I didn’t know what to say to that, so I feigned concentration. I was pulling so tightly again that I had to wiggle the needle to force it into the back of the next stitch.
“You’re young. It’s easy not to consider. But when she gets to be,” she paused, carefully considering. “When she gets to be a lot, think about that and be gentle with her. Yes?”
“I’ve been trying.” I dropped another stitch and considered throwing the work down. Gingerly, Lacey took it from me and this time showed me how to ladder back up the loose line of yarn where my stitch had fallen through the cuff of the sock. It wasn’t so unlike tying knots, I realized, and after that got a little more into the rhythm of it. My constant swirl of thoughts eased some. It was meditative in a way that I wouldn’t have expected.
“I know you have. I see it. Just… please. For all three of our sakes. Think about what I said.”
The door swung open and we must have looked like two children caught stealing candy, with the way we both froze and looked up.

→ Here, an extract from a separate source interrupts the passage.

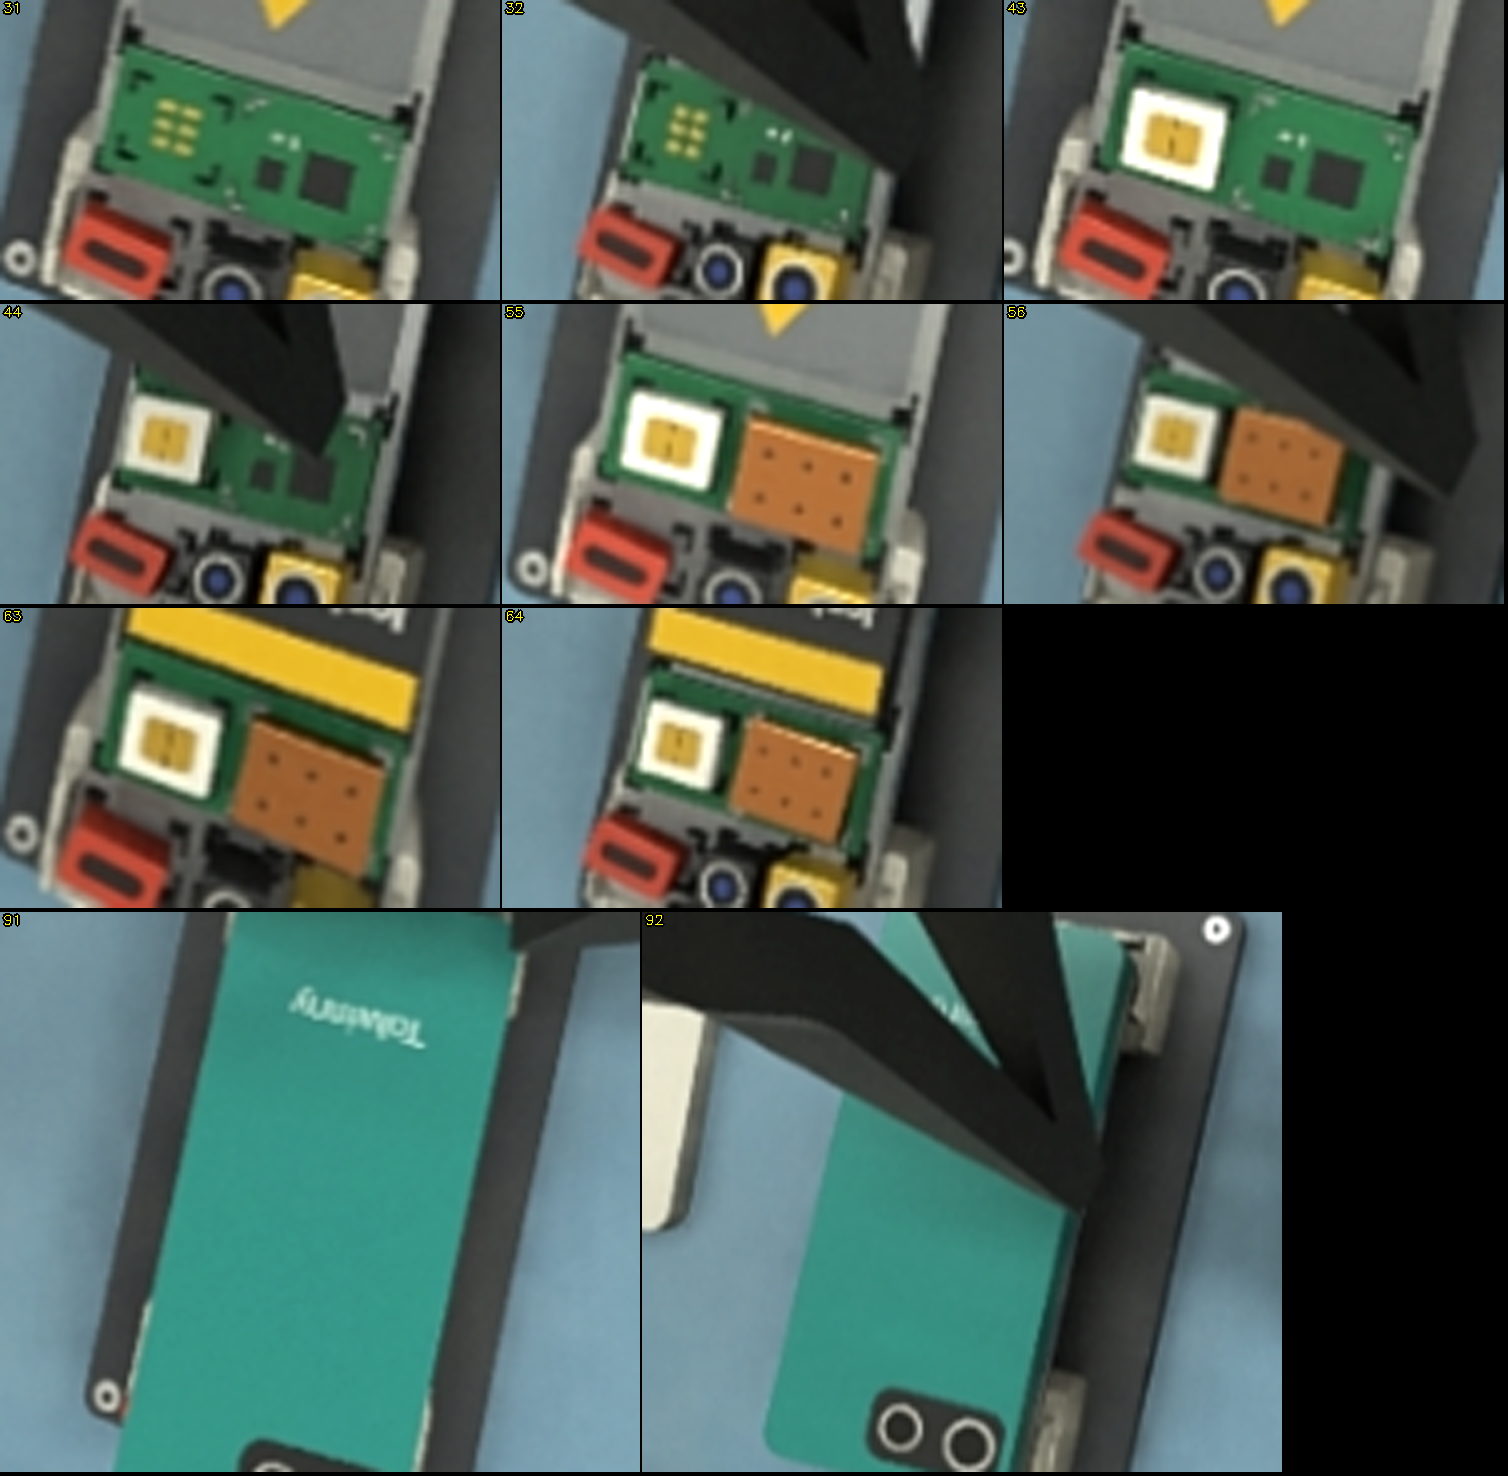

Lady Patience walked in, skin red from the sun, hair mussed and wind blown, dirt smudged on her dress and across the bridge of her nose. She held a small potted bird’s-foot violet in her hands, and she swept aside a large collections of rocks and gemstones that rested on her windowsill to make a space for it.
“Tom!” She said, cheerily. “If I’d have known that you knew how to knit, I’d have put you to it a long time ago! I have a half-finished sweater somewhere around here, I know.” She ducked down to look under the bed a moment, rifling through a large box that I couldn’t even guess the contents of. “Well. No matter right now. Lacey! How long has Tom been here, and you haven’t fed him? Or put on tea? Find us some pastries! Or some cheese. The kitchen was making some meat rolls earlier that smelled lovely.” She fluttered over to her mirror to dab at the dirt on her face.
“Yes, Lady. I’ll figure something out for us.”
Lacey and I glanced at each other and shared a quiet smile.